On Tuesday, Biffa - the firm contracted to deliver logistics for the DRS in Scotland - delivered a fierce warning against scrapping the scheme altogether, claiming to have already invested more than £65 million in preparation.
Asked by Tory MSP Graham Simpson if a “modified” DRS, without glass bottles in it, could be up and running by the current launch date of March 2024, Slater told him removing these from the remit of the scheme was a “substantial change”.
She added: “To decide whether we can go ahead with an alternative scheme without glass is a very substantial decision.”

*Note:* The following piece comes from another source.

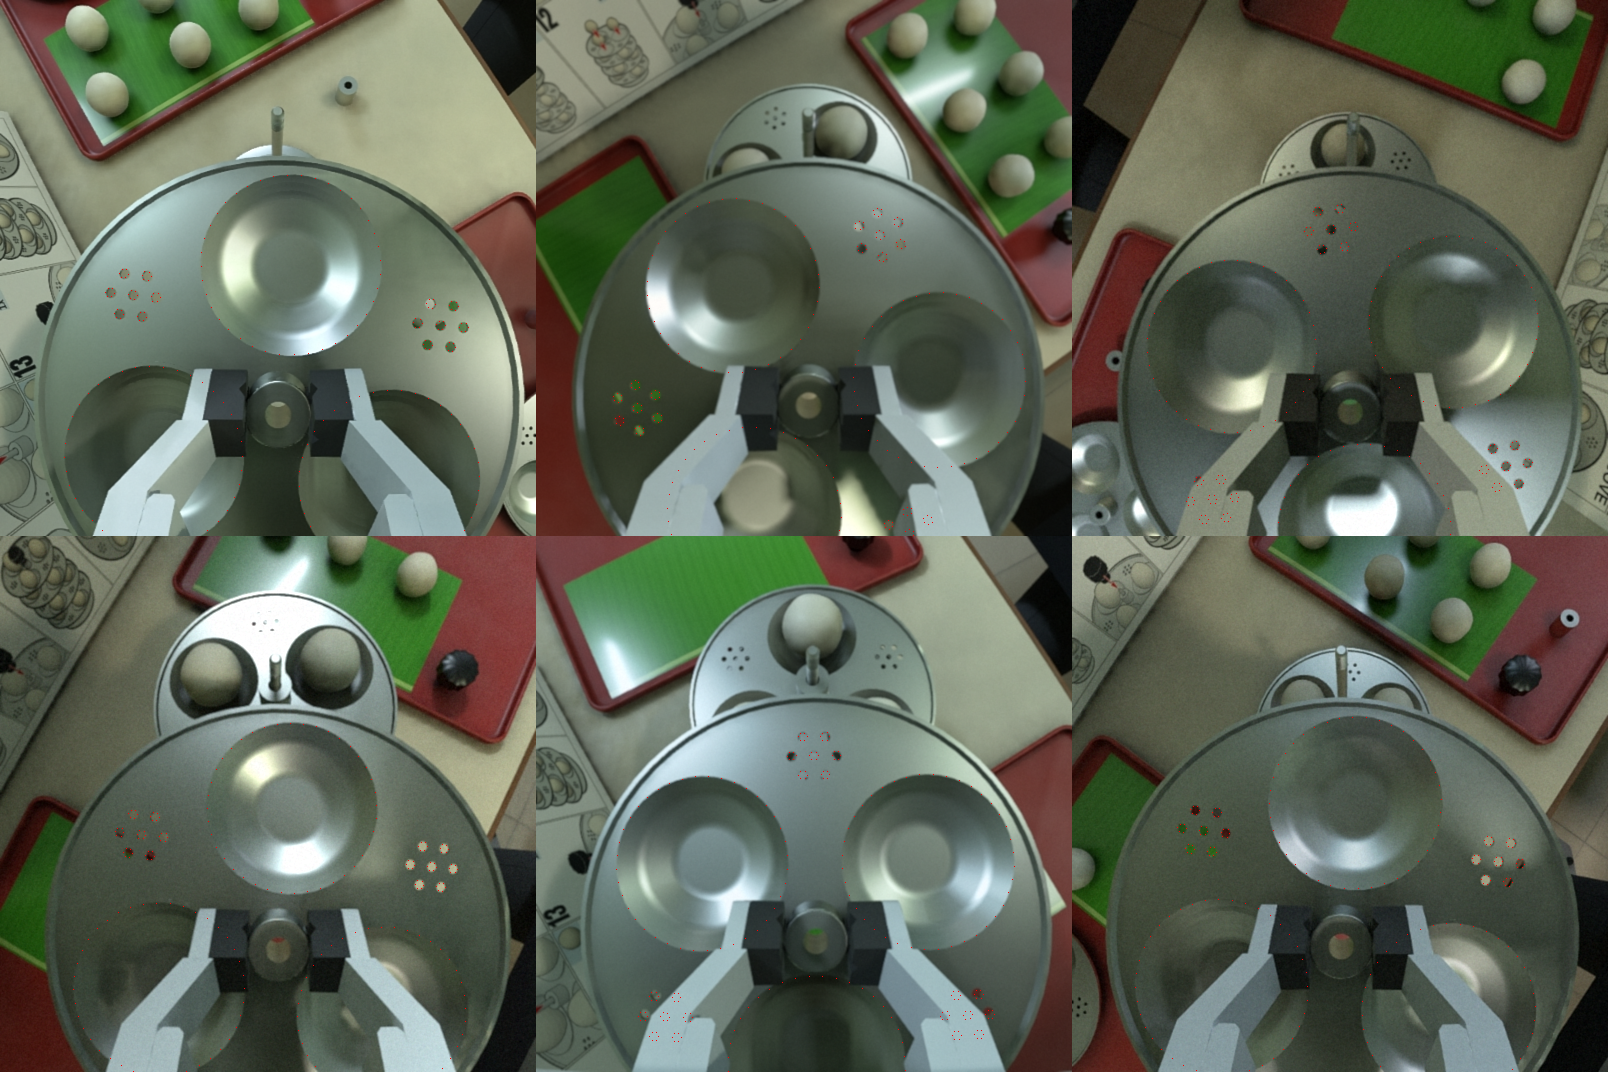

She said she and Yousaf would be meeting with industry representatives on Wednesday to discuss this as part of efforts to “decide whether it is feasible for us to go forward”.
Circularity Scotland has already made clear it can “absolutely” go ahead with the scheme without glass bottles being included.
Small business leaders, meanwhile, claimed that while DRS was “well intentioned”, the scheme was “fundamentally flawed”.
Speaking about the initiative, Andrew McRae, Scotland policy chair of the Federation of Small Businesses, said: “As time went on, it became apparent it wasn’t going to work in its current form and was going to damage small producers and retailers on its way down.
“We now need to get on with developing a system that stands a better chance of working – one that makes it as easy as possible for consumers, producers and retailers.
“Key to that will be learning the lessons from this episode and bringing the sort of small businesses, on whom government will be relying to deliver any such scheme, in on the ground floor.”
While the Scottish Government was seeking to bring in its DRS in March next year, similar initiatives for the rest of the UK are not planned until 2025 at the earliest.